MSPs are seeking assurances that ministers will make “sufficient resources” available to cope with the expected increase in demand for postal voting in next year’s Holyrood election.
The Scottish Government believes as many as 40% of Scots may choose to mail in their ballot as a result of the coronavirus pandemic – more than double the number of people who usually vote in this way.
Holyrood’s Standards, Procedures and Public Appointments Committee said contingency measures should be put in place in case demand for postal votes exceeds this.
Committee convener Bill Kidd said: “Our committee’s first priority is to ensure that no voter is unable to vote.

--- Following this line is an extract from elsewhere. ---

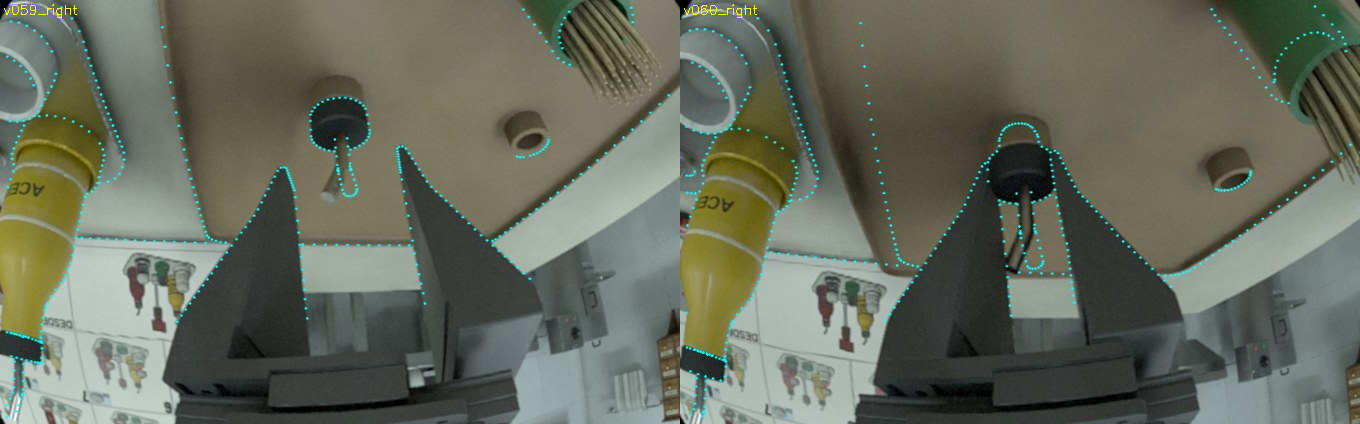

“Whilst there is no doubt that next year’s election will be unlike any other, it is vital that there are the resources and support in place to deal with the increased demand on postal votes.”
The Scottish Government has already brought forward legislation to deal with the impact Covid-19 could have on the election, which is due to take place in May 2021.
Proposals set out in the Scottish General Election (Coronavirus) Bill could mean the ballot takes place over more than one day or is postponed until later.
In a new report on the Bill, MSPs on the committee said they are “not comfortable” for ministers alone to decide if the election should take place over more than one day, saying “parliamentary scrutiny of such a move is desirable”.
MSPs added they are “reassurance from the Government that sufficient resources are made available so that it is possible to meet the demand for postal votes”.
They said the “changing position with coronavirus makes it hard to estimate the final take-up of postal voting”.
The committee report states: “The Scottish Government must ensure that additional financial resource is available to ensure that people can be trained to support the process of registering postal votes and to allow for widespread public information campaigns on postal voting.”
Mr Kidd said: “We want to see a clear plan of education and encouragement with regards to postal voting.
“But more than this, the process must be simplified.
“This cannot become a barrier to anyone casting their ballot at next year’s election.”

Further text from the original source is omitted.